O Fundo Monetário Internacional (FMI) alertou que a saída da Rússia "piora as perspectivas de segurança alimentar e corre o risco de aumentar a inflação alimentar global, especialmente para os países de baixo rendimento".
Prevê-se que a África Oriental, em particular, que já luta contra a fome severa, seja a mais afetada.
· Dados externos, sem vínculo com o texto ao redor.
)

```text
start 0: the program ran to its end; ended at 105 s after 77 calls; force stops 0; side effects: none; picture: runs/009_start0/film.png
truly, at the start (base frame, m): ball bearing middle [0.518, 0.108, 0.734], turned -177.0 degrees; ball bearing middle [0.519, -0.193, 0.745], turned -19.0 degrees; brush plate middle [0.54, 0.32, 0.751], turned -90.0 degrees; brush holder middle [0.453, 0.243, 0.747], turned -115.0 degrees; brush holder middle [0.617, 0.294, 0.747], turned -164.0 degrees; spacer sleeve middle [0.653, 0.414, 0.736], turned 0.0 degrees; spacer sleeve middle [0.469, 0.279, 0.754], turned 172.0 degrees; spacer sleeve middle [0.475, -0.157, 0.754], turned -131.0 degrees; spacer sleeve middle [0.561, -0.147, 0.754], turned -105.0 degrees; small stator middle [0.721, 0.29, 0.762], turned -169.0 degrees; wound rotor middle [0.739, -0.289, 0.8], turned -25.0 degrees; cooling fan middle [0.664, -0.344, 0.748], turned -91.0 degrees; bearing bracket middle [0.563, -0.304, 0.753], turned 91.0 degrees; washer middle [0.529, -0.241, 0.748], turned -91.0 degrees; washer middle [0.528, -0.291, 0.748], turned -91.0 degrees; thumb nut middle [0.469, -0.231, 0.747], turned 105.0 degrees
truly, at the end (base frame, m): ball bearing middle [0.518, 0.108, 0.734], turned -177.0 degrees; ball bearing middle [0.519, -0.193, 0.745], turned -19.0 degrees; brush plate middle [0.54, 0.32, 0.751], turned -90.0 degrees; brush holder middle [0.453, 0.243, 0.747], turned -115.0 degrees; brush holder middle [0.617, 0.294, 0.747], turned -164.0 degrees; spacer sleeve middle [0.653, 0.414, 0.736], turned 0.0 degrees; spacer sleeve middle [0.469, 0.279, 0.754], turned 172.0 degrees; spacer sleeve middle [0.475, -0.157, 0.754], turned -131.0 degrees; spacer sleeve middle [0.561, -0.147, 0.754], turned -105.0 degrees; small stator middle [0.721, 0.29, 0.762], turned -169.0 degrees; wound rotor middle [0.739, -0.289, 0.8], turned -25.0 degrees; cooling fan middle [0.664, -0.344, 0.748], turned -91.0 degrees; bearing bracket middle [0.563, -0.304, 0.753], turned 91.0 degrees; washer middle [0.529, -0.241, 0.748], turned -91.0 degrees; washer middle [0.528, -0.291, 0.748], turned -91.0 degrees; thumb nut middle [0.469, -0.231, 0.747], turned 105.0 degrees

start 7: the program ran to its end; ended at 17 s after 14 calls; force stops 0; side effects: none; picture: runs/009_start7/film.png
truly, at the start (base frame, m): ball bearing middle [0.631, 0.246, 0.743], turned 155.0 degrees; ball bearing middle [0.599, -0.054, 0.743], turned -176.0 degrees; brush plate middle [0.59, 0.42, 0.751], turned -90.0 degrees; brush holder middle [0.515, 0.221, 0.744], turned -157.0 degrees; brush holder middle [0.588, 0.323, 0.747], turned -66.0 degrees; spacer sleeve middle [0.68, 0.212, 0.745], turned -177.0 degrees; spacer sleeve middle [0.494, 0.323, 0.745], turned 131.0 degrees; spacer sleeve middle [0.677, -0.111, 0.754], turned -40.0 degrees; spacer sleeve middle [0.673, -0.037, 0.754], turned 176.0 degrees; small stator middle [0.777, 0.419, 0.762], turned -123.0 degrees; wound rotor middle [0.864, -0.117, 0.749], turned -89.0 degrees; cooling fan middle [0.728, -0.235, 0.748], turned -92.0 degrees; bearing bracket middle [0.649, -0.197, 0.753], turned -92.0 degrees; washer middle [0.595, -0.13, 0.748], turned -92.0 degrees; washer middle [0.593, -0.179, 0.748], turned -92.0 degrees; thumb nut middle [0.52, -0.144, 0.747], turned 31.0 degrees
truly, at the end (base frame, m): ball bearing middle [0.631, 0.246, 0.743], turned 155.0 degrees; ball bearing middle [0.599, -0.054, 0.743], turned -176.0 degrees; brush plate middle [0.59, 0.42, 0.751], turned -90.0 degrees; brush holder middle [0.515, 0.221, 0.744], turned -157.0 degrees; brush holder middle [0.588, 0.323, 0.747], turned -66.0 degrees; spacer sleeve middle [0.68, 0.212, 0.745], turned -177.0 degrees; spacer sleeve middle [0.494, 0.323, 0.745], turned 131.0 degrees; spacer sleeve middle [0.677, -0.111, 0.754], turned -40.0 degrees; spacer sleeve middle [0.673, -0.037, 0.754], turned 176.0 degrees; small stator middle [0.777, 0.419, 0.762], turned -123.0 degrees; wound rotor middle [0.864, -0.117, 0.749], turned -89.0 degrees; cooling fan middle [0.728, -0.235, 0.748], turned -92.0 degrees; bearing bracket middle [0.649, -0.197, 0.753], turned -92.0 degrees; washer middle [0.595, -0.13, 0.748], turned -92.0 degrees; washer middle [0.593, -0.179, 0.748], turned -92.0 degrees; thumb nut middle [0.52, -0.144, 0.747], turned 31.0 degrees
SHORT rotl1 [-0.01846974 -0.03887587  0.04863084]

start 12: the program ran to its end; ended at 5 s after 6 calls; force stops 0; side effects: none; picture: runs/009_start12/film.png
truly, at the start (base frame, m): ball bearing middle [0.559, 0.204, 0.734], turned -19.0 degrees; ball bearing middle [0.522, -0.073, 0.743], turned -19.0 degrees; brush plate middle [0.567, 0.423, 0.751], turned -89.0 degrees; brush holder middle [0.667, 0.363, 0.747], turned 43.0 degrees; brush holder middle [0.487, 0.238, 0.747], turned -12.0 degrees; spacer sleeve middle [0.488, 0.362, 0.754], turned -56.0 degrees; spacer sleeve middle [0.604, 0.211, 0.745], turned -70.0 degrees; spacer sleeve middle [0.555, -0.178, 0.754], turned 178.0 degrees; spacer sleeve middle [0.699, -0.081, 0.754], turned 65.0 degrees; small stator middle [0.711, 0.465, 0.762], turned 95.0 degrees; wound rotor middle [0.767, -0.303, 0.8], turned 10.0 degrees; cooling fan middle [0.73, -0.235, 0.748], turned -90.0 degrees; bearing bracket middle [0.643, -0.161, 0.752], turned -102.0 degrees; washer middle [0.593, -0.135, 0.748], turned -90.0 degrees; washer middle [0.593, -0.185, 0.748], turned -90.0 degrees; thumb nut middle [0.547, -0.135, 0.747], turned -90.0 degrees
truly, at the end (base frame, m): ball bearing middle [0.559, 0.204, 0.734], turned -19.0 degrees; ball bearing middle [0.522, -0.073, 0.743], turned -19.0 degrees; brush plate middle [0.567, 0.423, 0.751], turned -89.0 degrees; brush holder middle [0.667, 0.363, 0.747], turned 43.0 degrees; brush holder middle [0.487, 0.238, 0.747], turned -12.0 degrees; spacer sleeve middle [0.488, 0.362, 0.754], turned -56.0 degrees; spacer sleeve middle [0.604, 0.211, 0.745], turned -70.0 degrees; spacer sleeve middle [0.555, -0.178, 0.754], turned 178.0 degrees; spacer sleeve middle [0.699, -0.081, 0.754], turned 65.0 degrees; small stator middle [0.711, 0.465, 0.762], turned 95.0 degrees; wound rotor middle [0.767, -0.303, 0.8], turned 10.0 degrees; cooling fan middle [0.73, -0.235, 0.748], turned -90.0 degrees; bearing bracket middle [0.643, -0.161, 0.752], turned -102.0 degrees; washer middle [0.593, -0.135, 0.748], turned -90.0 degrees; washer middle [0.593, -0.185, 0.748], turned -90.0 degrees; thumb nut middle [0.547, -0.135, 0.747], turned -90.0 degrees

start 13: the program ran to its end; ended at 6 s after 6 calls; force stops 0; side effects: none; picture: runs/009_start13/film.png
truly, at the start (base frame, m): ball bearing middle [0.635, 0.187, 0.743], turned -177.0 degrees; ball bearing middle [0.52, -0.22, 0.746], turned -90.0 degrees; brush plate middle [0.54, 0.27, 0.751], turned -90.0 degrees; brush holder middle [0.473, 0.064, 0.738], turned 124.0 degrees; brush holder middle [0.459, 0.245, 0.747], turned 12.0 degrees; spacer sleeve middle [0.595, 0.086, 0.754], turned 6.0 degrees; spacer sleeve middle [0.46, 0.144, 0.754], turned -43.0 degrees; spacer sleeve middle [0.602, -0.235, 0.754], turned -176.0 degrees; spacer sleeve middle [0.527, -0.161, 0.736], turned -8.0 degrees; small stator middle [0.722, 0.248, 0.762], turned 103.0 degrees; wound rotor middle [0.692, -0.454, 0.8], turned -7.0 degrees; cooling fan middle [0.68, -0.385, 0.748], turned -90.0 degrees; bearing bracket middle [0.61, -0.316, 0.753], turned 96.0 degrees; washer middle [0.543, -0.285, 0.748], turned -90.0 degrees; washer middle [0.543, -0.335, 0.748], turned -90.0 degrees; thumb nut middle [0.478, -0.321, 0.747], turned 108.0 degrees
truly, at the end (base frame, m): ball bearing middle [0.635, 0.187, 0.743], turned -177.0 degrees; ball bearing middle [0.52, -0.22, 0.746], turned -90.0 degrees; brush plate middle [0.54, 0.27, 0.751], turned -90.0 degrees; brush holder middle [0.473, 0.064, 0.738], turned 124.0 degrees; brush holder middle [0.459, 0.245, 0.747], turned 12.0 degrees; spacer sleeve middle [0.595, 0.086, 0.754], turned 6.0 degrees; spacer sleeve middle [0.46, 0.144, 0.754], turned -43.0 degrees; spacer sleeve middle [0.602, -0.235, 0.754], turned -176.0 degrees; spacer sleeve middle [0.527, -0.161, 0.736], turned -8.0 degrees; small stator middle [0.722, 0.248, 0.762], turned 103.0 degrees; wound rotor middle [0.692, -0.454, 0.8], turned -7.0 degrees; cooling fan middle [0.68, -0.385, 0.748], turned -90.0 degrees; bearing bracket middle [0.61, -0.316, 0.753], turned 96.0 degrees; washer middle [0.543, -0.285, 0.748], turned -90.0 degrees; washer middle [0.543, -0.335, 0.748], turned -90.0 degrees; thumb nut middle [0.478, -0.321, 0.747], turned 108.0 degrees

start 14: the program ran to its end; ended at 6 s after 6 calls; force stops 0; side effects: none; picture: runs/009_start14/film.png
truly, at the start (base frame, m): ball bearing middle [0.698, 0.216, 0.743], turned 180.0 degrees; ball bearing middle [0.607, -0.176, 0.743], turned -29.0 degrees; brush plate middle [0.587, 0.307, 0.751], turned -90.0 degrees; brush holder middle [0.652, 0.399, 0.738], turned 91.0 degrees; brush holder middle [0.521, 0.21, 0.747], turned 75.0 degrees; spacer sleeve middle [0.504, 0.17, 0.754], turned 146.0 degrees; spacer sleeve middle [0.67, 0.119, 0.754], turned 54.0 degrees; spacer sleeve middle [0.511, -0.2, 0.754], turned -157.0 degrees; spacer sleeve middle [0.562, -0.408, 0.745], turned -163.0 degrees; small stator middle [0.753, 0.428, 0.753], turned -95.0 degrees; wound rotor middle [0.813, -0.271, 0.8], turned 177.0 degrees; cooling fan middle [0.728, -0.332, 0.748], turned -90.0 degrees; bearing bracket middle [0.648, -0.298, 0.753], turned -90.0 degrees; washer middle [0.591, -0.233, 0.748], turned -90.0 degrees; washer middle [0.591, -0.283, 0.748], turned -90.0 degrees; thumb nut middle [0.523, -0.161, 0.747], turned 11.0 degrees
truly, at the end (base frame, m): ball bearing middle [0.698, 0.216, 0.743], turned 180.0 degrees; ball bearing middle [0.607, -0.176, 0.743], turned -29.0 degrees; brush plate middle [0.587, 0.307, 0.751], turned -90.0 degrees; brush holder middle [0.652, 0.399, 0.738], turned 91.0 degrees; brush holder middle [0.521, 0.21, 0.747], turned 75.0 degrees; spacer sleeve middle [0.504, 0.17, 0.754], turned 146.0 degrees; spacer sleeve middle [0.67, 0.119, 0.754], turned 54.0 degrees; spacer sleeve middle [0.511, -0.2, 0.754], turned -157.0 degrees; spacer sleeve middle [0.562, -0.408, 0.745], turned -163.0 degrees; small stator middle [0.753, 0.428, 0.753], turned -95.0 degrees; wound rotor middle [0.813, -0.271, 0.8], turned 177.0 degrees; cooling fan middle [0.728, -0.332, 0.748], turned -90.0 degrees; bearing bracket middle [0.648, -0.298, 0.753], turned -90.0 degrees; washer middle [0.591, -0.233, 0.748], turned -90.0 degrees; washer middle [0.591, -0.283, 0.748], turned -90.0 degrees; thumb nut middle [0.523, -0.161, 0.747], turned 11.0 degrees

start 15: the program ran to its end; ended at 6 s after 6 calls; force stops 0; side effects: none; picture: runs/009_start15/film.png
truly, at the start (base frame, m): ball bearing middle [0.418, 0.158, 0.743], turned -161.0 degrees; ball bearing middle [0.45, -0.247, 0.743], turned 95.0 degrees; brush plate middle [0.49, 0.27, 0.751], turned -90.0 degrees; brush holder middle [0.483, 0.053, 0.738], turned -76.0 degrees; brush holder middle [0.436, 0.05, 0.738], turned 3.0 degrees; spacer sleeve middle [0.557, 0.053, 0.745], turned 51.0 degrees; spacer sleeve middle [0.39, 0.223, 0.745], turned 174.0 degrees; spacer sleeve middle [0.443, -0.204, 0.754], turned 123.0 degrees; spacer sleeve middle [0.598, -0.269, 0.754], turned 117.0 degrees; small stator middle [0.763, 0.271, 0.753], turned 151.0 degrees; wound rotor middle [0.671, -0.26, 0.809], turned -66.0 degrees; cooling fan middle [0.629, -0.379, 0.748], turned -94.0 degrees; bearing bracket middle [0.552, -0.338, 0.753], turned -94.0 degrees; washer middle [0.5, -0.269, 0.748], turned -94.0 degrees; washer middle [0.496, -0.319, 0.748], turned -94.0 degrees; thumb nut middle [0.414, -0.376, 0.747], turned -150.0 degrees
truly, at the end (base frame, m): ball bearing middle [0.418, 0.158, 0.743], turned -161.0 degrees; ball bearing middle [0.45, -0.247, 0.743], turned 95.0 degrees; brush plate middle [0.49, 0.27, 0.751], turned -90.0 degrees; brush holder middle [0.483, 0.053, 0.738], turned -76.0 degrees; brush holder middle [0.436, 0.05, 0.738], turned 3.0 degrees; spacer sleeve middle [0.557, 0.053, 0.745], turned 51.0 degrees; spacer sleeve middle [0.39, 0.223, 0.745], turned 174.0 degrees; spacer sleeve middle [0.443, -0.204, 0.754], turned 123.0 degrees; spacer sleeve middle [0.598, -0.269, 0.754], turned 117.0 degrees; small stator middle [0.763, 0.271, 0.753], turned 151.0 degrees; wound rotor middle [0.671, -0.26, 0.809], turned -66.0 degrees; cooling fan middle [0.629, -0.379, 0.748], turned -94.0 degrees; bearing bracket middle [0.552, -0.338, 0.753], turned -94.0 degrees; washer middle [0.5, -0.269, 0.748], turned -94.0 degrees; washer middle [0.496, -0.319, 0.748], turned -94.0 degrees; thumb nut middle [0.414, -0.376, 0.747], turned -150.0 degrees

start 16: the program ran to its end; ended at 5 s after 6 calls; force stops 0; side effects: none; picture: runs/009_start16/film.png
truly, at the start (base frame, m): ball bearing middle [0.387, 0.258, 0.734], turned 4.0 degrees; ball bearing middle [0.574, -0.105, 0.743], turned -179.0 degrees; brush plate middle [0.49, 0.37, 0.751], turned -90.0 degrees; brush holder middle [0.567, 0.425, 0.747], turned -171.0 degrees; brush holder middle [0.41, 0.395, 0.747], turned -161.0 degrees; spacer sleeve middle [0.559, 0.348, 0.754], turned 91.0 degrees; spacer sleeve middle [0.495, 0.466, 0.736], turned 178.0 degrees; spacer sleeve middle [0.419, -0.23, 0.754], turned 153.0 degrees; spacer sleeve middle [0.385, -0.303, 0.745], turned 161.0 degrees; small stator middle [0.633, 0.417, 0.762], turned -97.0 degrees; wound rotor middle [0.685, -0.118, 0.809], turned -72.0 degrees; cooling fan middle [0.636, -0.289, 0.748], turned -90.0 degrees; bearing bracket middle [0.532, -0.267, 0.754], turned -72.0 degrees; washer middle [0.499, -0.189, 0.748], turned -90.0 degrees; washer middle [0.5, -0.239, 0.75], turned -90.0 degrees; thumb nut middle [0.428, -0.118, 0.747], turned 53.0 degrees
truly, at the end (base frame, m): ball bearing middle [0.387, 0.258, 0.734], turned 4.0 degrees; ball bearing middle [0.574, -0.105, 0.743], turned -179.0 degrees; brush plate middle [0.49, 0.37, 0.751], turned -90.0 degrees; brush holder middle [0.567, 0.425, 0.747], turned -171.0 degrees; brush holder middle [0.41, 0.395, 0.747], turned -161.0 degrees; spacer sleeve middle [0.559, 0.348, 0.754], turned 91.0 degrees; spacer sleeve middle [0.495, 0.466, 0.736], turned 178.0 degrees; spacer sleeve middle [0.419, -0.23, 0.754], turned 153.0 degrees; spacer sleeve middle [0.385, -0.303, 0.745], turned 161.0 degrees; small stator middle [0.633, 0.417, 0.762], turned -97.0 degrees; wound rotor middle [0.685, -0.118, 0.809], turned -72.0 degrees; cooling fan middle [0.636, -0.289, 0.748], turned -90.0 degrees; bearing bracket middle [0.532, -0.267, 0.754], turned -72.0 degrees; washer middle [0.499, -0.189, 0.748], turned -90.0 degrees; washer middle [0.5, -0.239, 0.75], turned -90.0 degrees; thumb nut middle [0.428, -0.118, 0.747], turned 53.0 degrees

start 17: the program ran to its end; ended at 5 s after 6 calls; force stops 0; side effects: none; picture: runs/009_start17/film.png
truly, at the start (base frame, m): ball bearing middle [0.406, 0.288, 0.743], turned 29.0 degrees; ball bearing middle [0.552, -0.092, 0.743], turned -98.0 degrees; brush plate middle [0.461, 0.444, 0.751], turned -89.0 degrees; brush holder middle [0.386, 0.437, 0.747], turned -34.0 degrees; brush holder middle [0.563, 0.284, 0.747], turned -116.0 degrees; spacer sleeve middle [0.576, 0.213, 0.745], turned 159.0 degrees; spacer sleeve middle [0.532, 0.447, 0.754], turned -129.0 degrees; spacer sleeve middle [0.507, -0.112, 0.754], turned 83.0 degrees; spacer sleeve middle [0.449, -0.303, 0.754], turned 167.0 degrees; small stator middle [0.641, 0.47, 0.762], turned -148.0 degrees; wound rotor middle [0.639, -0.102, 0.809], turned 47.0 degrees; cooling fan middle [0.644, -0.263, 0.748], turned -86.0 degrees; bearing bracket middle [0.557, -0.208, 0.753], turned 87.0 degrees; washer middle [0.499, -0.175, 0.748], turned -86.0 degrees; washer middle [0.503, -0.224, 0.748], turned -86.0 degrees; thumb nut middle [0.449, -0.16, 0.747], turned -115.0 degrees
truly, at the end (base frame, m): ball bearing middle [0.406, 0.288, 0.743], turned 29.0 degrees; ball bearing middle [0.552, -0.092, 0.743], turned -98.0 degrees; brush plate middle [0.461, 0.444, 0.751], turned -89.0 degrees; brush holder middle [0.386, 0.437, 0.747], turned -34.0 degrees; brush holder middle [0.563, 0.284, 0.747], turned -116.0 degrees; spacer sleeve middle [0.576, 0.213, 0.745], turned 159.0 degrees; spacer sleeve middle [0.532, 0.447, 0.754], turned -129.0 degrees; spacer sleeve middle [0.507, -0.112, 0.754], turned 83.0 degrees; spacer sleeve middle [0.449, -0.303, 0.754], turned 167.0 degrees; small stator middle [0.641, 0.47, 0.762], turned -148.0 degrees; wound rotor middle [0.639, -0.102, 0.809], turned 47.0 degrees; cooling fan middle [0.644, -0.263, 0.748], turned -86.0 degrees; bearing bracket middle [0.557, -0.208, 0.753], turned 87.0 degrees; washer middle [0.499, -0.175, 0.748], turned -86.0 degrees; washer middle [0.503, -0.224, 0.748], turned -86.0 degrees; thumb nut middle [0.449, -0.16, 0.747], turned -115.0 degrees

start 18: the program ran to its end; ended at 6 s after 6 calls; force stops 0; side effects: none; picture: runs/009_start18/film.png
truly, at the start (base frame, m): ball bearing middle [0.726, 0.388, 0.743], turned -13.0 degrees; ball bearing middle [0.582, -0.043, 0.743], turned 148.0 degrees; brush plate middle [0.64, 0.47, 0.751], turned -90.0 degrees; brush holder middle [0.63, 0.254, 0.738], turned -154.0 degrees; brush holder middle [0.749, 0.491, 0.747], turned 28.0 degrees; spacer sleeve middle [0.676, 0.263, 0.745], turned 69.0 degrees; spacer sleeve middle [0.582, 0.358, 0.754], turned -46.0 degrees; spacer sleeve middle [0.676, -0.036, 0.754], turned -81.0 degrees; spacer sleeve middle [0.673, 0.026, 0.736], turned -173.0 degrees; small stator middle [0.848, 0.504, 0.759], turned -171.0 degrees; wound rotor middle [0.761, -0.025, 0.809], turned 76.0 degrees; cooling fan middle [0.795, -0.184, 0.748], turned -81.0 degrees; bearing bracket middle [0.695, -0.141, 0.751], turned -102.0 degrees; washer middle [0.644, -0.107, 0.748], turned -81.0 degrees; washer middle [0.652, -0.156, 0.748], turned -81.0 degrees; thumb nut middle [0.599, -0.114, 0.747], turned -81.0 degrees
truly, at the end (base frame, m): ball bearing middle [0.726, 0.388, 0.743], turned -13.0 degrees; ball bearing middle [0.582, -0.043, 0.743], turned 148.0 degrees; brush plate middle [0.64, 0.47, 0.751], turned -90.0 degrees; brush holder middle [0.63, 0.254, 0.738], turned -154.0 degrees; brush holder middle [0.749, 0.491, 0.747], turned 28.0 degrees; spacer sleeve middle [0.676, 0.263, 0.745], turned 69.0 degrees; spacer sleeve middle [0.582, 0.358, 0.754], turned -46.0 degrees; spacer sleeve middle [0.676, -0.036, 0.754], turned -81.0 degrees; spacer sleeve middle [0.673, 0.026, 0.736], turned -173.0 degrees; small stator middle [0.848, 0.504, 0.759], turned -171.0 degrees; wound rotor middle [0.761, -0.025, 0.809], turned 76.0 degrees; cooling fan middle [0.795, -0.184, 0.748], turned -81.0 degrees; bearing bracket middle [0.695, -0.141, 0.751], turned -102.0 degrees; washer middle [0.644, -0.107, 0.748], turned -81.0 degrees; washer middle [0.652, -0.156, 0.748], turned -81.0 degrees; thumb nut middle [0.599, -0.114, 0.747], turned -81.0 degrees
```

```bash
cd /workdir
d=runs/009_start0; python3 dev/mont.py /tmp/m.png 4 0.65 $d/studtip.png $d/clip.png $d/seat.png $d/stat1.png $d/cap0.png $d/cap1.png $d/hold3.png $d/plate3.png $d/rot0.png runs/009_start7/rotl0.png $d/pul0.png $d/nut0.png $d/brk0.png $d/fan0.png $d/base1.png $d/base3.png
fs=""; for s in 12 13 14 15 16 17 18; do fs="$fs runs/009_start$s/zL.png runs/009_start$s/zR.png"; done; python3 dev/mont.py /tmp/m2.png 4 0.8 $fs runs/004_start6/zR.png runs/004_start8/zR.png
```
Por exemplo, na capital da Somália, Mogadíscio, os preços do trigo, que duplicaram quando a Rússia invadiu a Ucrânia, caíram um quarto após a assinatura do acordo.
O país, juntamente com a Etiópia e o Quénia, enfrenta a pior seca das últimas décadas no Corno de África.
Noutros países, o conflito no Sudão provocou a deslocação de mais de três milhões de pessoas - e a potencial nova escassez de cereais poderá aumentar a dificuldade na prestação de ajuda.
De acordo com o sítio Web do Ministério dos Negócios Estrangeiros alemão, cerca de 350 milhões de pessoas em todo o mundo são atualmente afectadas pela fome aguda.
O Ministério citou dados que mostram que, por cada aumento de um por cento nos preços dos alimentos, mais um milhão de pessoas são empurradas para a pobreza absoluta, referindo que, no ano passado, os preços dos cereais subiram 23%.
A Rússia queixou-se anteriormente de que o acordo não ajudou os cereais a chegar aos países pobres, referindo que a maior parte das exportações da Ucrânia se destinava à China e a países fora de África.
Qual é o estado do abastecimento alimentar mundial?
A agência noticiosa Reuters informou que as reservas mundiais de milho começaram a época 2021/22 num mínimo de seis anos, pelo que a invasão da Ucrânia pela Rússia levou a um salto significativo nos preços.
Um aumento acentuado das exportações do Brasil, no entanto, ajudou desde então a aumentar o abastecimento, juntamente com a reabertura do corredor do Mar Negro da Ucrânia em julho passado.
Com o pacto que criou um canal de navegação seguro, a Ucrânia pôde exportar 32,9 milhões de toneladas de produtos agrícolas, incluindo 16,9 milhões de toneladas de milho e 8,9 milhões de toneladas de trigo.
Antes do conflito, a Ucrânia exportava cerca de 25 a 30 milhões de toneladas de milho por ano, principalmente através do Mar Negro, e 16 a 21 milhões de toneladas de trigo.
O Departamento de Agricultura dos EUA previu que as existências globais de milho até ao final da época de 2023/24 estarão num máximo de cinco anos. No entanto, as existências globais de trigo estão mais apertadas e prevê-se que estejam num mínimo de oito anos no final da época de 2023/24, segundo dados do USDA.
Qual a probabilidade de a Rússia voltar a aderir ao acordo sobre os cereais?
As Nações Unidas disseram que tentariam fazer com que os representantes russos voltassem à mesa de negociações.
"O Secretário-Geral continuará a explorar todas as vias possíveis para garantir que os grãos ucranianos ou russos e os fertilizantes russos sejam lançados no mercado global ... Há uma série de ideias que estão a ser apresentadas", refere um comunicado da ONU.
O Presidente turco, Tayyip Erdogan, disse acreditar que Putin quer que o acordo se mantenha e que irá discuti-lo com ele quando se encontrarem pessoalmente em agosto.
Moscovo, por sua vez, indicou que só regressaria ao acordo sobre os cereais se as regras fossem flexibilizadas para as suas próprias exportações de alimentos e fertilizantes, que estão atualmente sujeitas a sanções ocidentais. A Rússia deu à ONU um prazo de três meses para cumprir as suas condições.
Apesar das sanções ocidentais, as exportações de cereais da Rússia beneficiaram do bloqueio das exportações ucranianas do ano passado. Estima-se que a quota da Rússia nas exportações globais de trigo tenha aumentado para 22,3% em 2022, de 16,6% um ano antes, de acordo com estatísticas do Conselho Internacional de Grãos.
A quota de mercado da Ucrânia caiu de 9,7% para cerca de 8,3% e, em 2024, poderá ter diminuído para metade em apenas dois anos.